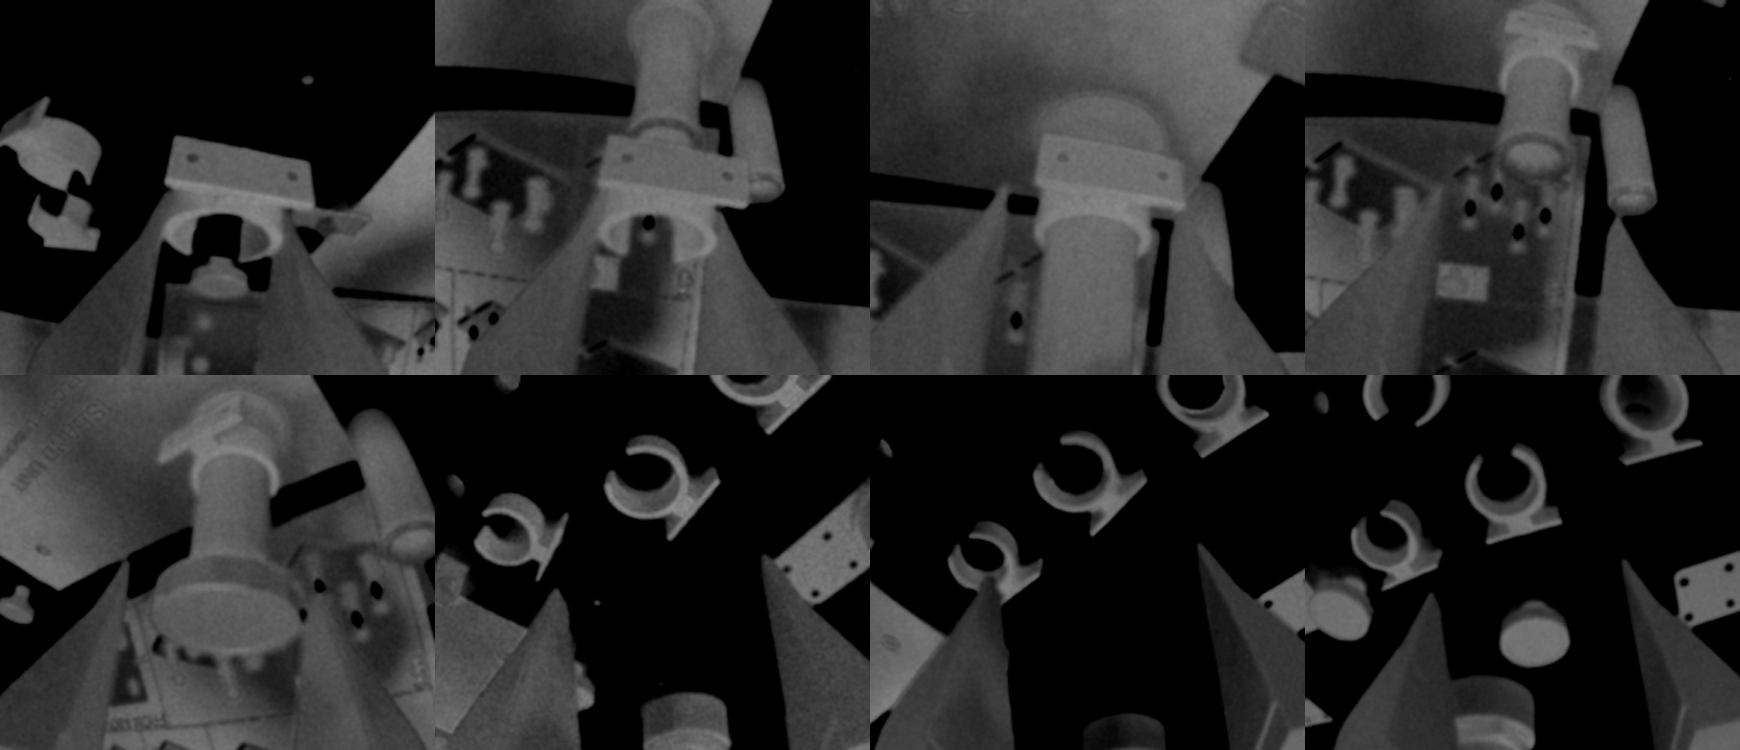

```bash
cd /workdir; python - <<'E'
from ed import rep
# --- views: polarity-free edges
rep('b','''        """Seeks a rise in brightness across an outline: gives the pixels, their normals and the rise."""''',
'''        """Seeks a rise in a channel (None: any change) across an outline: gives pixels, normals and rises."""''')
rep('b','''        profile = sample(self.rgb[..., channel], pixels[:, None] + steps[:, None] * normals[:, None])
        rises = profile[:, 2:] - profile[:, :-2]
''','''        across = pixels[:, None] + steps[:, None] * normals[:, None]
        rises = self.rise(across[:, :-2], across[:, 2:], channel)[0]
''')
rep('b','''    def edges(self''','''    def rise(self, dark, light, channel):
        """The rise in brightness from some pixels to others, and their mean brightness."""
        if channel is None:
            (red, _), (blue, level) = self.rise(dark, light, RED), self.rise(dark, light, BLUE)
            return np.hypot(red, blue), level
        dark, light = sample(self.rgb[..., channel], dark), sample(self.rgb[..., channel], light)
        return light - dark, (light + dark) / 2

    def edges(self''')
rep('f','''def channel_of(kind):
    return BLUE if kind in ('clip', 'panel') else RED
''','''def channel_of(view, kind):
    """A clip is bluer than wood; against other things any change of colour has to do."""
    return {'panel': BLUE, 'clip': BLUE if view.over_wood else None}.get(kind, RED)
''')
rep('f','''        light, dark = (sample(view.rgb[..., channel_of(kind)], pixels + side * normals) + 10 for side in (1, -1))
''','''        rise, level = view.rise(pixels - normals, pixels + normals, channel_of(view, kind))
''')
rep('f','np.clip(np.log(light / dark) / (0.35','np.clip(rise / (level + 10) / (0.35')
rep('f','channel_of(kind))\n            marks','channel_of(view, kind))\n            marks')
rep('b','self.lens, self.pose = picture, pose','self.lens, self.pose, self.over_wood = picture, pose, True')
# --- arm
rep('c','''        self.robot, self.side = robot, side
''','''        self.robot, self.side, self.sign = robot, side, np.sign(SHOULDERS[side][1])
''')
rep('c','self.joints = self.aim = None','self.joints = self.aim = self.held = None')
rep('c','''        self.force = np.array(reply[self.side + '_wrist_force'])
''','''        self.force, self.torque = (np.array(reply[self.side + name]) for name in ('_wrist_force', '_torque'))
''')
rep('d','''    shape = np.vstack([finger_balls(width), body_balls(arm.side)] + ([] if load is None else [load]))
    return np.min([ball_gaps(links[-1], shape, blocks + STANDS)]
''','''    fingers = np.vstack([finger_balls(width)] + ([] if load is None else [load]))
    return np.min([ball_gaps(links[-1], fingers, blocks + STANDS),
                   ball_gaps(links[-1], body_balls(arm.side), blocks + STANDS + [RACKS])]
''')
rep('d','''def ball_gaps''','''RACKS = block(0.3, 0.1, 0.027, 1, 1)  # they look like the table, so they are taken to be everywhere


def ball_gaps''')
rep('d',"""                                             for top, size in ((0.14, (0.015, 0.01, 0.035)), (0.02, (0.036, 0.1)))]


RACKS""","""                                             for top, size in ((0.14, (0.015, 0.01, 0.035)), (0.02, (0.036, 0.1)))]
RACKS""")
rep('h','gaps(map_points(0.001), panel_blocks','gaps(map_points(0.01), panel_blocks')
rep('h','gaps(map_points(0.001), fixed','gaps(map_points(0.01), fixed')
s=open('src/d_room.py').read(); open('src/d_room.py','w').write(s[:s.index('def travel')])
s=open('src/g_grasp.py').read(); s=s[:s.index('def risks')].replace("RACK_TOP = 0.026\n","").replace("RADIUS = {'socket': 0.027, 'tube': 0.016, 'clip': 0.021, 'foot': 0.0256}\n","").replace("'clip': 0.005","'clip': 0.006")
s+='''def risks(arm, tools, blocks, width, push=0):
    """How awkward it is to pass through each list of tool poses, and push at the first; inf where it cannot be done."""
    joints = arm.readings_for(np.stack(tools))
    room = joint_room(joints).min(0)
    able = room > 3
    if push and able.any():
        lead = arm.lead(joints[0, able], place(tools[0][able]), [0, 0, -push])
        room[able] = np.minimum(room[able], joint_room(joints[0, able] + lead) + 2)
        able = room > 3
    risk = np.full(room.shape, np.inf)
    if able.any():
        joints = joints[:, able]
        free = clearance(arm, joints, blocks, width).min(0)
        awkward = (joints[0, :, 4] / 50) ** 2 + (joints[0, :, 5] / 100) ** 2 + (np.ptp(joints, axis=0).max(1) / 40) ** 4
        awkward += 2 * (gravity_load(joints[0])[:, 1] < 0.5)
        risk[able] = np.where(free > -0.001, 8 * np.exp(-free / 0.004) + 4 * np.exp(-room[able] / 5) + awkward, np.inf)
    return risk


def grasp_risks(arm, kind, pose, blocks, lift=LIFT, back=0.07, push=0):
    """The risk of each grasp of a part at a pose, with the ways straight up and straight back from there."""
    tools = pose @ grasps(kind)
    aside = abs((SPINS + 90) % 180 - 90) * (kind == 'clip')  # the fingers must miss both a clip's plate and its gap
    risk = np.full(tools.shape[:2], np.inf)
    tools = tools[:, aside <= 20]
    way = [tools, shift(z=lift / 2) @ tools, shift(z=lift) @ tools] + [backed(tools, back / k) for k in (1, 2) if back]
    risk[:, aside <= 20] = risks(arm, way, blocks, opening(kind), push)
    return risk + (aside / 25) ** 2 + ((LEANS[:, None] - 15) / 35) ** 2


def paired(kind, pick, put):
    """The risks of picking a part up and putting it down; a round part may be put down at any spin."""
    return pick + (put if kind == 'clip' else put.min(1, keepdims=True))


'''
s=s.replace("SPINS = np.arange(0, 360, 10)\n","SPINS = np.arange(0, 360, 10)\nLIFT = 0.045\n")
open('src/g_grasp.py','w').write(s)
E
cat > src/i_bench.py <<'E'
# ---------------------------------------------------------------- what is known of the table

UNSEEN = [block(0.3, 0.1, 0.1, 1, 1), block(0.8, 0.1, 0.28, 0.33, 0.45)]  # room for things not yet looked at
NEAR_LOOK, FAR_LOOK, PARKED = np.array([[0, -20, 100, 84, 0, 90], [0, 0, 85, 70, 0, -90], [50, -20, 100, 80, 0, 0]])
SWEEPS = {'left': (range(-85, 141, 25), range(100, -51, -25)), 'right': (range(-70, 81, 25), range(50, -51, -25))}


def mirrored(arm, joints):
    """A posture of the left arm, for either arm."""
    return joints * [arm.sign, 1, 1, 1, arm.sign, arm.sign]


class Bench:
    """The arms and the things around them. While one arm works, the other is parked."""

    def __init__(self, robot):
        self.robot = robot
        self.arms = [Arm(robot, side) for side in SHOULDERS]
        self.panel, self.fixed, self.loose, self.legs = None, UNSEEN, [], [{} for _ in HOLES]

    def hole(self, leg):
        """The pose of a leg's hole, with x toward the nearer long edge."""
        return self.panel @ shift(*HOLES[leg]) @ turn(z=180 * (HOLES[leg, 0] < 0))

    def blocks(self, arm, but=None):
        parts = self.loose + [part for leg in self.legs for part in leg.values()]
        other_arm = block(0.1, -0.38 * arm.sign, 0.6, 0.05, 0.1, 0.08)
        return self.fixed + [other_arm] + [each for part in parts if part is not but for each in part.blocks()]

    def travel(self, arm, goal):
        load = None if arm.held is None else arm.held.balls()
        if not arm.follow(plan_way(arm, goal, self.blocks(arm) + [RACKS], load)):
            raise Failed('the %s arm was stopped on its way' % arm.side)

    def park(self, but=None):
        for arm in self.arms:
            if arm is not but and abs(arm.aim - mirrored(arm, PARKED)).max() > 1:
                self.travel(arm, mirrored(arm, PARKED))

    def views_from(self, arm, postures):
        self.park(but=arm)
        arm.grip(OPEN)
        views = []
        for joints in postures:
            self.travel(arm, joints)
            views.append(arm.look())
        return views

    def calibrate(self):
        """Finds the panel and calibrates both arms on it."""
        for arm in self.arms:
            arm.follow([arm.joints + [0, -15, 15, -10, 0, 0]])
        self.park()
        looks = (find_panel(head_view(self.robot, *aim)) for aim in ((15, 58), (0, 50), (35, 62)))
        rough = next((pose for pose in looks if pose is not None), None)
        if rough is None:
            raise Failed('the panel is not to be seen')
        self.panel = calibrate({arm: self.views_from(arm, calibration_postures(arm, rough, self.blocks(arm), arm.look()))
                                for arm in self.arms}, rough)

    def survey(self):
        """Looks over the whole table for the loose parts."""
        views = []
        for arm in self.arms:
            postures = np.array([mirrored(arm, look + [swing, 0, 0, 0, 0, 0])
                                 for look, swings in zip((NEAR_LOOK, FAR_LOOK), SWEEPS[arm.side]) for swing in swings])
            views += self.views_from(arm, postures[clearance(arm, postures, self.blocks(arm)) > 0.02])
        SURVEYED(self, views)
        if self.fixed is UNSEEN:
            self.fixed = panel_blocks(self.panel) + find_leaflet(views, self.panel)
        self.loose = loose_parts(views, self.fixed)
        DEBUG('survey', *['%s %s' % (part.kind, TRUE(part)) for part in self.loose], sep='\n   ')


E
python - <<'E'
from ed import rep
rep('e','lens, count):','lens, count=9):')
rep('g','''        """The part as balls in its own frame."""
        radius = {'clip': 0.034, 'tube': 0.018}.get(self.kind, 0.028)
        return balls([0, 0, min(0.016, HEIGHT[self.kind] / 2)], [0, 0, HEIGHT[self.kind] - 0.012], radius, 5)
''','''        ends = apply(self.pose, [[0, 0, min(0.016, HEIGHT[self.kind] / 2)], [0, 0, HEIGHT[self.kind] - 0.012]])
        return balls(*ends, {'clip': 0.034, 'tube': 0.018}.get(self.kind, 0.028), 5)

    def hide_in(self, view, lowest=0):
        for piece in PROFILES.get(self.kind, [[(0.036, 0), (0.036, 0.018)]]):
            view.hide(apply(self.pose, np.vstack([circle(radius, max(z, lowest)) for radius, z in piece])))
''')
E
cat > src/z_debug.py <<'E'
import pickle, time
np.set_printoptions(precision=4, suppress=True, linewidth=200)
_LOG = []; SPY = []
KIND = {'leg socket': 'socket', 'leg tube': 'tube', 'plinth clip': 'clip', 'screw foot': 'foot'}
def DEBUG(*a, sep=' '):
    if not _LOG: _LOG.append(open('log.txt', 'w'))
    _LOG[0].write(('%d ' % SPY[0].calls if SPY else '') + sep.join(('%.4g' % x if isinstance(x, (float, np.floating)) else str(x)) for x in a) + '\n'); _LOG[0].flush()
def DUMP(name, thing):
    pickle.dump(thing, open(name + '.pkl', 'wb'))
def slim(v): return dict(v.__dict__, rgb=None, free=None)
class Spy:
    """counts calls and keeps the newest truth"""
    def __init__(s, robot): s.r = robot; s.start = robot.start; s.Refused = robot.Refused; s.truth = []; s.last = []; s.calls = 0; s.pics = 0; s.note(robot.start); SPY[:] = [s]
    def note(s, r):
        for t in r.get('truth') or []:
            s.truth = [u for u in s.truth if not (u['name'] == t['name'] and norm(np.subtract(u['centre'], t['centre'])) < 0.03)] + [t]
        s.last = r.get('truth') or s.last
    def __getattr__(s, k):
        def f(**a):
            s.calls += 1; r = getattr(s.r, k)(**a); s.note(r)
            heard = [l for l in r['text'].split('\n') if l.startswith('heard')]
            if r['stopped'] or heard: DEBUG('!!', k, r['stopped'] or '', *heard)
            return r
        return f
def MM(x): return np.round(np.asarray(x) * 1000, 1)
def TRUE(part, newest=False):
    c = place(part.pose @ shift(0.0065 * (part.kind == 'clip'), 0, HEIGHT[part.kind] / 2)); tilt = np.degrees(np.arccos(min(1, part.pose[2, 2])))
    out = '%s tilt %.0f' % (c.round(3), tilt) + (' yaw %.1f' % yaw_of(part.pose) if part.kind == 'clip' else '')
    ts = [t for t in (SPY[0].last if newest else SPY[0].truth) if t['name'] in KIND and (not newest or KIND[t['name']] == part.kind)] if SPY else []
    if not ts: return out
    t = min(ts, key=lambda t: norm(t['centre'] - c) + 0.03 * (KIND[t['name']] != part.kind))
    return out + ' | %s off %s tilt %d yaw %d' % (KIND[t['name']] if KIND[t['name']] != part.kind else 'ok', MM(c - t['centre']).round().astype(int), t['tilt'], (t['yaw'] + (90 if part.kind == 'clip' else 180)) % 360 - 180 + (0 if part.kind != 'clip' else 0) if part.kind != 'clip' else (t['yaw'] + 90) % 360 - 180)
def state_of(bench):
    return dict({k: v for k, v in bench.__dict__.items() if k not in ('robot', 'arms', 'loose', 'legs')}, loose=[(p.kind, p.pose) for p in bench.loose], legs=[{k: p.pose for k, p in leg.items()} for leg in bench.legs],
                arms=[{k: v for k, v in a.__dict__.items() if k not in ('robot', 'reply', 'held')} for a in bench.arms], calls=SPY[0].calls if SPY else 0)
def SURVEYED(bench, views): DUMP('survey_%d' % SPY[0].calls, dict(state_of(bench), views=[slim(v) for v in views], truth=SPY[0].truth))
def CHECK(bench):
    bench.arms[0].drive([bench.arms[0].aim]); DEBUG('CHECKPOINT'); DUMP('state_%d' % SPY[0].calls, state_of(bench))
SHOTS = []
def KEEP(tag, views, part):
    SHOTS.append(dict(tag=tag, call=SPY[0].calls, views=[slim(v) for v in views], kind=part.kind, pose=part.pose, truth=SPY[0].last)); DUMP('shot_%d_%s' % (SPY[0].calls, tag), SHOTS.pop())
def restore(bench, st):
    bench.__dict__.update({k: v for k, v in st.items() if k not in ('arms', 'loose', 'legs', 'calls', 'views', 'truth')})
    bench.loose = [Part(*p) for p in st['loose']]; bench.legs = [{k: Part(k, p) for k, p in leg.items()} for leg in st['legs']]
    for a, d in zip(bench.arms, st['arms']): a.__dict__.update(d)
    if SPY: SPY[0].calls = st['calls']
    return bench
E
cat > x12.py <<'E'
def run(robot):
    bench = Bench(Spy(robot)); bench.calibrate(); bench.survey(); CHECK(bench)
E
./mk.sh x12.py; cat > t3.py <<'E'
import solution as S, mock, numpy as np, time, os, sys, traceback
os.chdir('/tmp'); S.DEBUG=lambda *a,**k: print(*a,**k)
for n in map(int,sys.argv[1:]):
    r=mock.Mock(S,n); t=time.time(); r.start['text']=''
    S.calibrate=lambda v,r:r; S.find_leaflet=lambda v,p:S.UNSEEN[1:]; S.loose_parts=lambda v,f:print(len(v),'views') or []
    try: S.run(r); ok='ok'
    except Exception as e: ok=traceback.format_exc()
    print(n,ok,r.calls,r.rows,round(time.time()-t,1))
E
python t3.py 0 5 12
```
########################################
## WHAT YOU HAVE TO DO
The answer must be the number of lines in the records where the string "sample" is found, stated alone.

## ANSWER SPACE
3